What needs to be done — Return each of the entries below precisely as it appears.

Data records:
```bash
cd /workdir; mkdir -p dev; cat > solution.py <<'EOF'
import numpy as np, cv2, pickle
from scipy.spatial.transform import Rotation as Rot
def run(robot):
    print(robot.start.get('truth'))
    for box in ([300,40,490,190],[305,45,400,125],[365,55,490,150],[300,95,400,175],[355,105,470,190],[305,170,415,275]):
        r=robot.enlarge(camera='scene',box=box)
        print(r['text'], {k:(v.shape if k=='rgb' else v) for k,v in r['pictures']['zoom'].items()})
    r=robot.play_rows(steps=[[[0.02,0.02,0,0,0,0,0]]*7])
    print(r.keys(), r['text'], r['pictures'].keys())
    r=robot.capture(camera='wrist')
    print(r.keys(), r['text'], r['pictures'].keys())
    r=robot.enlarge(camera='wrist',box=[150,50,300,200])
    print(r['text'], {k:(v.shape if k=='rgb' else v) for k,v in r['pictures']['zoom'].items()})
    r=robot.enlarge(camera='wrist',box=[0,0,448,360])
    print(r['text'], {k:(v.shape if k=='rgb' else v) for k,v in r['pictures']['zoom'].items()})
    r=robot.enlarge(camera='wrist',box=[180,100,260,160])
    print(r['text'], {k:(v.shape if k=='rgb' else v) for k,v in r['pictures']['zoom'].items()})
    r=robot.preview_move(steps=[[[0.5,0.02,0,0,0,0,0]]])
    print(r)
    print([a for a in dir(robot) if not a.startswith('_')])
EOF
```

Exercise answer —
```bash
cd /workdir; mkdir -p dev; cat > solution.py <<'EOF'
import numpy as np, cv2, pickle
from scipy.spatial.transform import Rotation as Rot
def run(robot):
    print(robot.start.get('truth'))
    for box in ([300,40,490,190],[305,45,400,125],[365,55,490,150],[300,95,400,175],[355,105,470,190],[305,170,415,275]):
        r=robot.enlarge(camera='scene',box=box)
        print(r['text'], {k:(v.shape if k=='rgb' else v) for k,v in r['pictures']['zoom'].items()})
    r=robot.play_rows(steps=[[[0.02,0.02,0,0,0,0,0]]*7])
    print(r.keys(), r['text'], r['pictures'].keys())
    r=robot.capture(camera='wrist')
    print(r.keys(), r['text'], r['pictures'].keys())
    r=robot.enlarge(camera='wrist',box=[150,50,300,200])
    print(r['text'], {k:(v.shape if k=='rgb' else v) for k,v in r['pictures']['zoom'].items()})
    r=robot.enlarge(camera='wrist',box=[0,0,448,360])
    print(r['text'], {k:(v.shape if k=='rgb' else v) for k,v in r['pictures']['zoom'].items()})
    r=robot.enlarge(camera='wrist',box=[180,100,260,160])
    print(r['text'], {k:(v.shape if k=='rgb' else v) for k,v in r['pictures']['zoom'].items()})
    r=robot.preview_move(steps=[[[0.5,0.02,0,0,0,0,0]]])
    print(r)
    print([a for a in dir(robot) if not a.startswith('_')])
EOF
```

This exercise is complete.